GoldMine: Automatic Assertion Generation Using Data Mining and Static Analysis

GoldMine: Automatic Assertion Generation Using Data Mining and Static Analysis

Shobha Vasudevan, David Sheridan, Sanjay Patel, David Tcheng, Bill Tuohy, and Daniel Johnson. 2010. GoldMine: automatic assertion generation using data mining and static analysis. InProceedings of the Conference on Design, Automation and Test in Europe (DATE '10). European Design and Automation Association, 3001 Leuven, Belgium, Belgium, 626-629.

Summary

In this paper, the authors introduce a novel automatic assertion-generation methodology for RTL designs in which they strive to leverage the use of data mining techniques and static analysis to create insightful assertions. In comparison to traditional, handcrafting assertion generation techniques, in which engineers first manually deduce the assertions and then simulate the design, this approach runs a great amount of random simulation first in order to acquire enough simulation trace of the design. The data, along with/without the constraints analyzed by the static analyzer, is then fed into the data miner, in which the supervised, decision tree based learning algorithm is employed, to construct the propositional and temporal understanding of the design. Because of the incomplete nature of these steps, spurious assertions can be generated. Thus, the authors use formal verification tools the check the validity of the collected knowledge, and feedback the counterexamples to the miner as learnt constraints. Finally, human judgments which rank the assertions into four levels are also fed back to the miner for it to refinement the result accordingly. Besides, they demonstrate the effects brought by the evolutions of the underlying algorithm. The combined results seem to be very promising, even in comparison to commercial directed-random-simulation tools.

Comments

The idea seems simple but effective. Because of the logical nature of the designs, there exist patterns in signal interactions. Using data mining technique can not only explore the intended local implications, but also capture the unintended global behavioral correlations, which are hard to find in modularized designs.
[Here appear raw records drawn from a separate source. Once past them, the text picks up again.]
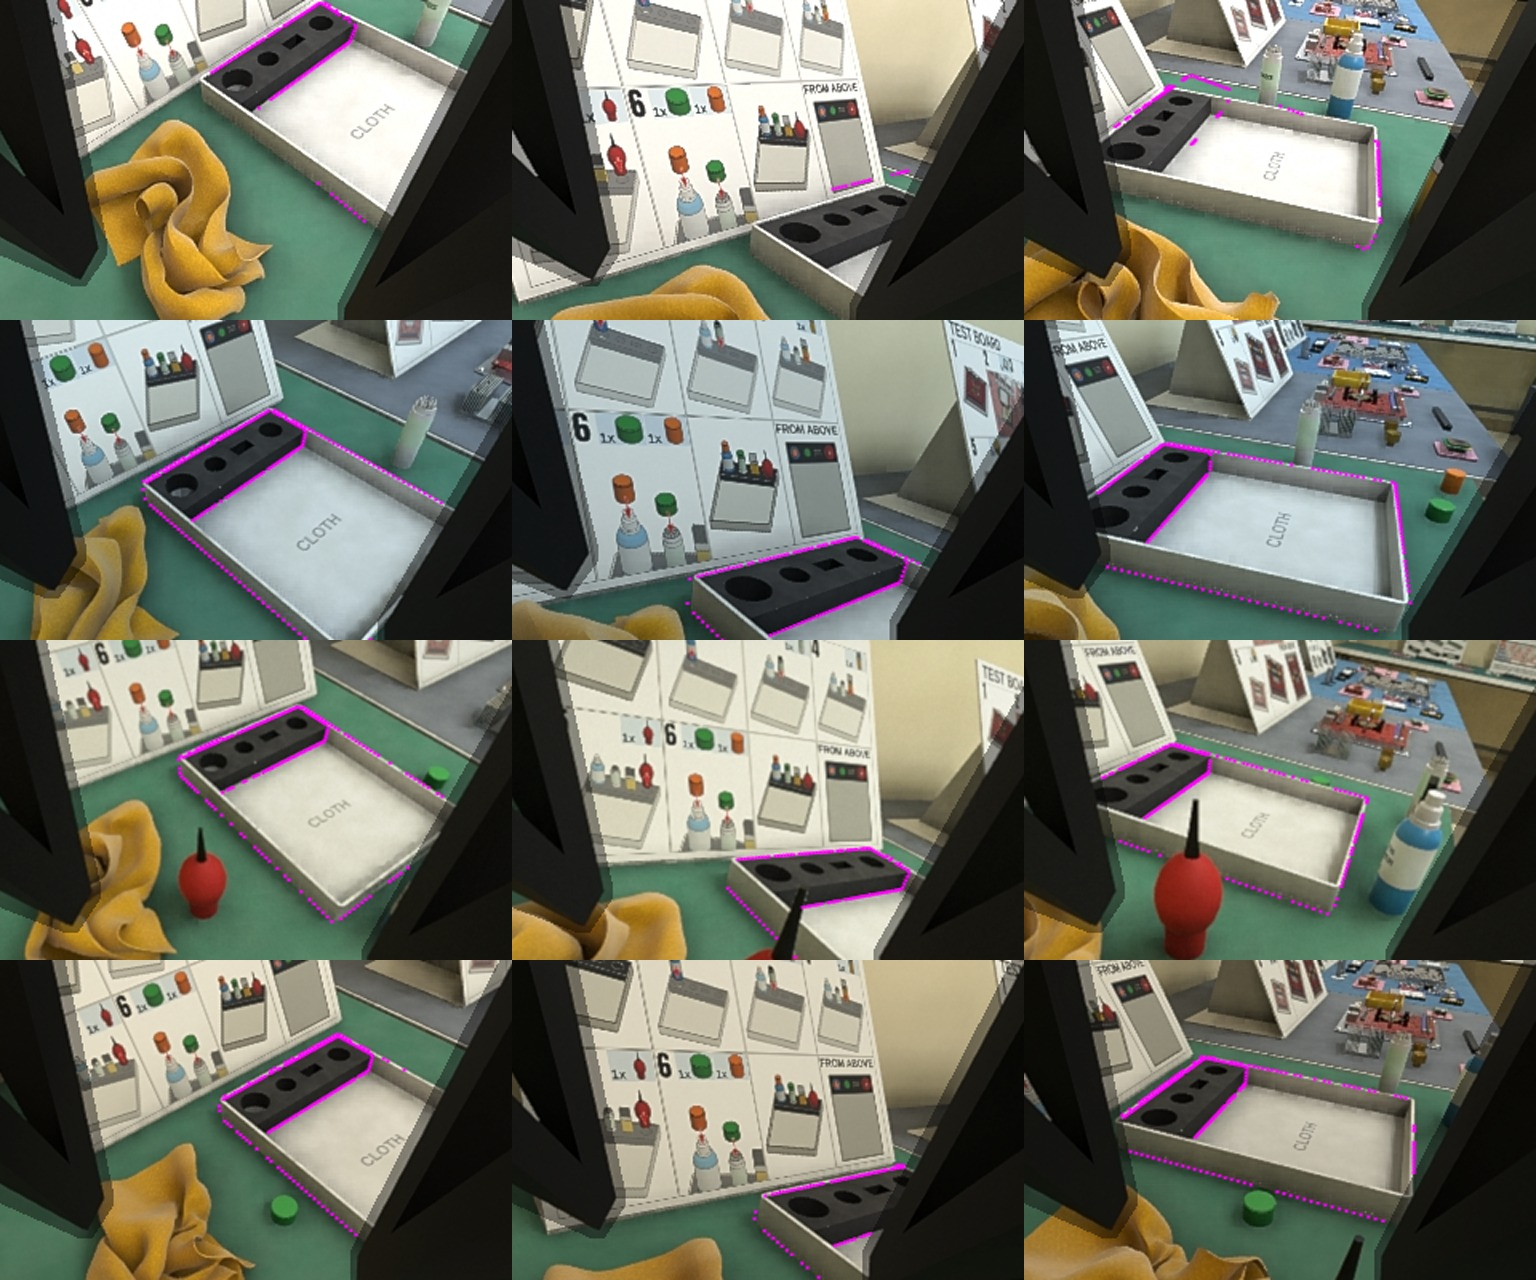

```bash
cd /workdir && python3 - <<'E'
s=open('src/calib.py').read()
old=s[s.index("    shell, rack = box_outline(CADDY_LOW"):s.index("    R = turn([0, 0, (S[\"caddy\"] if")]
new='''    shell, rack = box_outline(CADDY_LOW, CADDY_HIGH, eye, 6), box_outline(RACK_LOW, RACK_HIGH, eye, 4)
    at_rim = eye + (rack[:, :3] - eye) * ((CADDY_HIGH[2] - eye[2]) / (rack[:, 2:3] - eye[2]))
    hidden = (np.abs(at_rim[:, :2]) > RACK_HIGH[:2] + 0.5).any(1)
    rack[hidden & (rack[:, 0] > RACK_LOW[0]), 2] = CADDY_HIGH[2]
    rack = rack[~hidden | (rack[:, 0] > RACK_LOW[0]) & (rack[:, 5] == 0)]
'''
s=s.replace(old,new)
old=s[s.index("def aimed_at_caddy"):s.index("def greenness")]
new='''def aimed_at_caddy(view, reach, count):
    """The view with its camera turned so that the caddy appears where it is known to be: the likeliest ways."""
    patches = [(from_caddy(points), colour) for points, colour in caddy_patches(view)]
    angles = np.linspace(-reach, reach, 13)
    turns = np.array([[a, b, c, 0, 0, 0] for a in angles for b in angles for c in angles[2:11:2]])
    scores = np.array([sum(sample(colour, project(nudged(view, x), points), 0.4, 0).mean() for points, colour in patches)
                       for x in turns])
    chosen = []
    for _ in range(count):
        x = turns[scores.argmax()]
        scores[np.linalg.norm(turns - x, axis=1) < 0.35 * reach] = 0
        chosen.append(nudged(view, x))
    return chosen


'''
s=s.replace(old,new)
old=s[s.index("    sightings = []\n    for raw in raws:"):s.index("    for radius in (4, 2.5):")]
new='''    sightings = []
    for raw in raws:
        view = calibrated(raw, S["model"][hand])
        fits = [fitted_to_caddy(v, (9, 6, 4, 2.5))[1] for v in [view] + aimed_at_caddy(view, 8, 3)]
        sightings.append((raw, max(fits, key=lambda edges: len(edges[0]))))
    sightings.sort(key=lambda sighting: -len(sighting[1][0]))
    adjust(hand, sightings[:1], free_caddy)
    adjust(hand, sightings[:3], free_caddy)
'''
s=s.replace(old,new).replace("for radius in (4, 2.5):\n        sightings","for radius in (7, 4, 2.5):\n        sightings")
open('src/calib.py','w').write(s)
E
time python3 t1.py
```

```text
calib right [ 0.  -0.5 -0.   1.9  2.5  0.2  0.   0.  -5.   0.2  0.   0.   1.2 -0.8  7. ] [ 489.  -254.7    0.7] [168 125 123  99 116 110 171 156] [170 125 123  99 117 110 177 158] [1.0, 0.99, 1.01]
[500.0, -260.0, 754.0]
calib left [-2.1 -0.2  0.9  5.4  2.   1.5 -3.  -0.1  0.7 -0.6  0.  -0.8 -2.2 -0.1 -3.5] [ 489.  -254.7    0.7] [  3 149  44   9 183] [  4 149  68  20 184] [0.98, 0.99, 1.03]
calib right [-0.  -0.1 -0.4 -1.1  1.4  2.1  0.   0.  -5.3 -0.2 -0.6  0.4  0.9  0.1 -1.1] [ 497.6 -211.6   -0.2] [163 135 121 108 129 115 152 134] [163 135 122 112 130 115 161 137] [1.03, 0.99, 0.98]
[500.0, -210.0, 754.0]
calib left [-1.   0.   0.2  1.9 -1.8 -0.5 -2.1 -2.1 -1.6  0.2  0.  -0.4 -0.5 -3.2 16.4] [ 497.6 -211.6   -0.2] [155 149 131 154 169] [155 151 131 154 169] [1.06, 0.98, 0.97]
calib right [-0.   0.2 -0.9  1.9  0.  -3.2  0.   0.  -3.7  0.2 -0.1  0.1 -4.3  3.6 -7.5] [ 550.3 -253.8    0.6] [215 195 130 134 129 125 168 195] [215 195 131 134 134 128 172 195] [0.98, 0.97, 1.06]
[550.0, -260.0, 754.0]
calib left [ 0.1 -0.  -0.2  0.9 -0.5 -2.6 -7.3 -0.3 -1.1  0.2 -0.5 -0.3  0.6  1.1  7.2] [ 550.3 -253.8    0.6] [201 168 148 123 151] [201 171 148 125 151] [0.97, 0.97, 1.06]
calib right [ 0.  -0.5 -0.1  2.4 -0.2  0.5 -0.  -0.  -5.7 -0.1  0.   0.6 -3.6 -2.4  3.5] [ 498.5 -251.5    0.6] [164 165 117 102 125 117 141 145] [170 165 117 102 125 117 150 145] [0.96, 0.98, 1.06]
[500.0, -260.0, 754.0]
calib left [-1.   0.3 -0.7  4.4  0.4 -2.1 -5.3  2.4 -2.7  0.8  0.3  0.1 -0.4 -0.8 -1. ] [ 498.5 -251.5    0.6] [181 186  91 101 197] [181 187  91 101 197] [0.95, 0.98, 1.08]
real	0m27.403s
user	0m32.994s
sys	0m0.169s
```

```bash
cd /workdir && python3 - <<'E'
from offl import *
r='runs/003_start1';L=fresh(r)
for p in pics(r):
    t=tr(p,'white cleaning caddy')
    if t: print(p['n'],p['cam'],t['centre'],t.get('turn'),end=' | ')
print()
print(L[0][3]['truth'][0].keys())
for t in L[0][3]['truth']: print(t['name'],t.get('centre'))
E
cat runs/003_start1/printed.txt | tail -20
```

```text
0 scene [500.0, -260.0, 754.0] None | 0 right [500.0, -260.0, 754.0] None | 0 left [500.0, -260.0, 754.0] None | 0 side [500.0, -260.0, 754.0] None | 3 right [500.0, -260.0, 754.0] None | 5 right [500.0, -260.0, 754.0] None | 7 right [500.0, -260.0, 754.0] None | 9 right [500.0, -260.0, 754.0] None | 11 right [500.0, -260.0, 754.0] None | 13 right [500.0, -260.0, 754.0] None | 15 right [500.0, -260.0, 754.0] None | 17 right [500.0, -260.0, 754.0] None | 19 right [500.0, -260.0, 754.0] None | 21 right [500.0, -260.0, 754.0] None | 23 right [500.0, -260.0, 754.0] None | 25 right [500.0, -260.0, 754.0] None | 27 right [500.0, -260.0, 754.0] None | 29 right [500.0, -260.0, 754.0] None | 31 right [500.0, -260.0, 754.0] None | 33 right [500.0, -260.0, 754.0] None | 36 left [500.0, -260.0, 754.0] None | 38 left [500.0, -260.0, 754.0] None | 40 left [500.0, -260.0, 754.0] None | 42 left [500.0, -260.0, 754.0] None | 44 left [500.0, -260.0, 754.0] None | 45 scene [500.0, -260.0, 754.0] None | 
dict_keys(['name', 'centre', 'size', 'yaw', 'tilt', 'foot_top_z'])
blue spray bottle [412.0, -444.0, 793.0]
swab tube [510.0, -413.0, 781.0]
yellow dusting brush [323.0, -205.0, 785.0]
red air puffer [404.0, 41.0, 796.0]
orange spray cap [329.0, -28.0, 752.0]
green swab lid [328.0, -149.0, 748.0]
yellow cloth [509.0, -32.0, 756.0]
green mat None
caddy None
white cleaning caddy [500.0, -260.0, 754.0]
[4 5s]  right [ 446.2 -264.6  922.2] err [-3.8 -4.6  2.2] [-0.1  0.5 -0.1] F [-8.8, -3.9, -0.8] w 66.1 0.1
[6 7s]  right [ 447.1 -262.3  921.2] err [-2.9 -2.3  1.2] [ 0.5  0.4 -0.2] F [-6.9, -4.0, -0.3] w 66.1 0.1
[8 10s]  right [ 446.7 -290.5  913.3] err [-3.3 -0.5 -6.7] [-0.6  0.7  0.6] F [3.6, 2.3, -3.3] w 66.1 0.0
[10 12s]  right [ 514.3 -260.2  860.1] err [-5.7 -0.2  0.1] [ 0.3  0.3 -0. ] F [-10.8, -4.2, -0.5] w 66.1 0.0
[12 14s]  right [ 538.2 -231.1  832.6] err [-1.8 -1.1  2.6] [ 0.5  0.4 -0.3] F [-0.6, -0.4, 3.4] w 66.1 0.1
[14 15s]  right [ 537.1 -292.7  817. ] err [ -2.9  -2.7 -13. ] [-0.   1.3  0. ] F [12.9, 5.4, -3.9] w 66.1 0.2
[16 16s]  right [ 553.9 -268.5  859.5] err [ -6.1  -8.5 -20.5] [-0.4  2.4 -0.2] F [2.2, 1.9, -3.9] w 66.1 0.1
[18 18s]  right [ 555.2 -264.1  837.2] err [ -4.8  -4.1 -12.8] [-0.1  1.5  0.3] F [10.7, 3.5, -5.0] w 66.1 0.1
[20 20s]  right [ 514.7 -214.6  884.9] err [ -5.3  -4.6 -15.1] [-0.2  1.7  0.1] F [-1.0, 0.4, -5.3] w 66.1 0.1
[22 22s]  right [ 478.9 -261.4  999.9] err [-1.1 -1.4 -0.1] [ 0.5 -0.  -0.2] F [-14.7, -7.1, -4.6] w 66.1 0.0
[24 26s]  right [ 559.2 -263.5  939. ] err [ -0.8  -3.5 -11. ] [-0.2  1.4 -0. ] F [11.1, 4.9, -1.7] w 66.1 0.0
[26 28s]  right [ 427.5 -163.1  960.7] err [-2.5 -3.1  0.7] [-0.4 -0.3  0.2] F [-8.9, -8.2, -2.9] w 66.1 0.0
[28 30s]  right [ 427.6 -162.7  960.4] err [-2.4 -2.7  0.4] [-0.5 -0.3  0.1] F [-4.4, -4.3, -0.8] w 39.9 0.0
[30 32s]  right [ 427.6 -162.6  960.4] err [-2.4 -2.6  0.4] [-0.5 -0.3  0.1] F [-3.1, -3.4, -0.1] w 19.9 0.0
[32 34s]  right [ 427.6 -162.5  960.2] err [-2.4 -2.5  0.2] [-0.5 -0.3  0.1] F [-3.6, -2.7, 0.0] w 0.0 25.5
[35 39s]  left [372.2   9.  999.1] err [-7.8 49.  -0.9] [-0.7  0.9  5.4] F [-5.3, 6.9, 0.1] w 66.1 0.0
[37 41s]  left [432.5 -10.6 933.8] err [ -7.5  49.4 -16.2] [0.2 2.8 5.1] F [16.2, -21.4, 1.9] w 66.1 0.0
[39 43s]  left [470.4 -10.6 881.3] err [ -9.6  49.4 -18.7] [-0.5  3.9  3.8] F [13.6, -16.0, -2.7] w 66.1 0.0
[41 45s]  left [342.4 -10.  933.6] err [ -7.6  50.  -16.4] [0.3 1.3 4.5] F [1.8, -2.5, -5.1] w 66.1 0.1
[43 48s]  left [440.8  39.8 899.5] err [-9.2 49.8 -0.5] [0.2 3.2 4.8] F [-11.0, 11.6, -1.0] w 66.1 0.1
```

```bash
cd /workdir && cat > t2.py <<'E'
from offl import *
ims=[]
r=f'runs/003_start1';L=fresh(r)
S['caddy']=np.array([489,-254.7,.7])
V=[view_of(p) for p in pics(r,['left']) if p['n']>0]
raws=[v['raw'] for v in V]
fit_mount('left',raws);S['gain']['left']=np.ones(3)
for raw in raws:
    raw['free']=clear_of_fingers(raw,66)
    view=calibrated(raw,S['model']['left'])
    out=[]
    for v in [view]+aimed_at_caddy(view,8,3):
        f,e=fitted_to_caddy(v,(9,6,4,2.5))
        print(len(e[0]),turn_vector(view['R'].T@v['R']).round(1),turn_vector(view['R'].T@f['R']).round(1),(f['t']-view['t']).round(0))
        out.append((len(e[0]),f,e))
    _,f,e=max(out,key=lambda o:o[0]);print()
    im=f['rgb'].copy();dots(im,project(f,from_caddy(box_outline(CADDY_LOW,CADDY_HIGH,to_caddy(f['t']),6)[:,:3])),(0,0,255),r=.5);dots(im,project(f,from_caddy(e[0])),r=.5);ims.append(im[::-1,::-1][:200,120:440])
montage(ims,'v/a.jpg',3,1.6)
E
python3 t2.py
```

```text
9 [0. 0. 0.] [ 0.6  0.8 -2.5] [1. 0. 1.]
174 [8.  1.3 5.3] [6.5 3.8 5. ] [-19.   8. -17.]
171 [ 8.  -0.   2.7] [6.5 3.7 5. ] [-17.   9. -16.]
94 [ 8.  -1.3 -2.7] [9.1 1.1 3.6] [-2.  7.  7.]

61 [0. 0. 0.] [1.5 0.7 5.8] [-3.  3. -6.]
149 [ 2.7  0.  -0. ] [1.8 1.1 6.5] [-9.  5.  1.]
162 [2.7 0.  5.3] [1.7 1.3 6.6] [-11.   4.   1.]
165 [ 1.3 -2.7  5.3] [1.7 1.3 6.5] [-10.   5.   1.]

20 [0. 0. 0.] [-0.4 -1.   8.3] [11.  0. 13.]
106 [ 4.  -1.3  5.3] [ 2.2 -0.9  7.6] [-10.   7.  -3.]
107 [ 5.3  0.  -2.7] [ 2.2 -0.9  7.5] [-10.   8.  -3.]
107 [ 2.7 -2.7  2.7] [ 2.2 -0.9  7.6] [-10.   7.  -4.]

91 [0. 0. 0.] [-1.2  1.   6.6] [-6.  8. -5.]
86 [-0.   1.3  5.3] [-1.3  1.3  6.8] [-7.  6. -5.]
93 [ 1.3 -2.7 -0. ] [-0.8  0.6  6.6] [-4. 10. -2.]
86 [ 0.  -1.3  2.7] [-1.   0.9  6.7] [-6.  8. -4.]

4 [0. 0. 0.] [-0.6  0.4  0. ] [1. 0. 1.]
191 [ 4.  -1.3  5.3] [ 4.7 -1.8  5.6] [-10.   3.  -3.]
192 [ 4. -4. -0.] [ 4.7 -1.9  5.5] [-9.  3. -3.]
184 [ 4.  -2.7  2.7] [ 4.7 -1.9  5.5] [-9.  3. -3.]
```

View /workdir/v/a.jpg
According to their experimental results, in a few cases, the assertions can astonishingly capture temporal relationships that are more than 6 logic-level deep in the design.

However, several basic assumptions and demonstrations, in my opinion, look either trivial or problematic. Let’s talk about the trivial parts first (mainly in the Case Study section):

(1)   The need for random generation is trivial. Since the authors employs data mining techniques, a great amount of data is undoubtedly necessary, in order to train the miner. This step, however, is basic for a data mining process, and need not to be advertised in the paper.

(2)   The double sampling technique looks useful at the first glance. However, the authors do not provide any example to demonstrate the quality of the extra assertions found by this technique. In this case, we will think that it is natural to introduce a lot of trivial temporal assertions like “if a_wire is 1 @ (negedge clock), a_reg will also be 1 @ (next posedge clock)”

(3)   The static analyzer doesn’t look essential. The two decision trees in the demonstrative example are not much different. The only difference locates at the hit rate; however, this difference also looks problematic and will be discussed again later.

Let’s go to the problematic parts. Both the basic assumption of this approach and the experimental results do not seem very much correct to me:

(1)   I think that the basic idea that generating the assertions based on the designs behavior is incorrect. If we want to generate tests to validate a DUV (noting that the correctness of the DUV’s behaviors is still unknown), how can we generate assertions based on the DUV’s behavior?

(2)   How do they apply the formal verification on explored assertions? Do they have a golden spec of the design?

(3)   In the demonstrative example, why would the assertion A2 fail to pass the formal verification? The signal int.L1_hit looks equivalent to int.has_dreg in Fig. 2.

(4)   In Case Study, why the number of assertions grows rapidly after the authors add the static analysis to the algorithm? It seems like that the solution space should become smaller because the static analysis results serve as constraints to the space.

There are several other shortcomings of this paper:

(1)   The editing is not done carefully. While the contents of the paper is easy to understand, there exist several typos and thus make the paper less convincing.

(2)   This paper is only 4-page long

Unfortunately, due to the space limit, the authors do not elaborate these parts.

Discussion Points

(1)   The double sampling technique looks useful at the first glance. However, the authors do not provide any example to demonstrate the quality of the extra assertions found by this technique. In this case, we will think that it is natural for this technique to introduce a lot of trivial temporal assertions like “if a_wire is 1 @ (negedge clock), a_reg will also be 1 @ (next posedge clock).” What kind of useful assertions can be found only be double sampling?

(2)   If we want to generate tests to validate a DUV (noting that the correctness of the DUV’s behaviors is still unknown), how can we generate assertions based on the DUV’s behavior?

(3)   In Case Study, why the number of assertions grows rapidly after the authors add the static analysis to the algorithm? It seems like that the solution space should become smaller because the static analysis results serve as constraints to the space.

(4)   Data mining is very time consuming. How well can this approach scale?